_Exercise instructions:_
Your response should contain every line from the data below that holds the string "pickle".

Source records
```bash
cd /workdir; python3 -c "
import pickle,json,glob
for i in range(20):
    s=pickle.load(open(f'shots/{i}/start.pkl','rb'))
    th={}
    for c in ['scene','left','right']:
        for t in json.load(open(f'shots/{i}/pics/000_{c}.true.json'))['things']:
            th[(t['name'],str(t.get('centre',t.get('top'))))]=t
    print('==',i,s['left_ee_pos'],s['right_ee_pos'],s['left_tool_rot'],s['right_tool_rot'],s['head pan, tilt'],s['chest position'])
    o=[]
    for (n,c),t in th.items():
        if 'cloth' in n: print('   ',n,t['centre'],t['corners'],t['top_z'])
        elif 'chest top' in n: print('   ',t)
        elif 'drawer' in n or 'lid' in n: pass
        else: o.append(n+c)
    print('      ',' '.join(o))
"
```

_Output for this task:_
import pickle,json,glob
    s=pickle.load(open(f'shots/{i}/start.pkl','rb'))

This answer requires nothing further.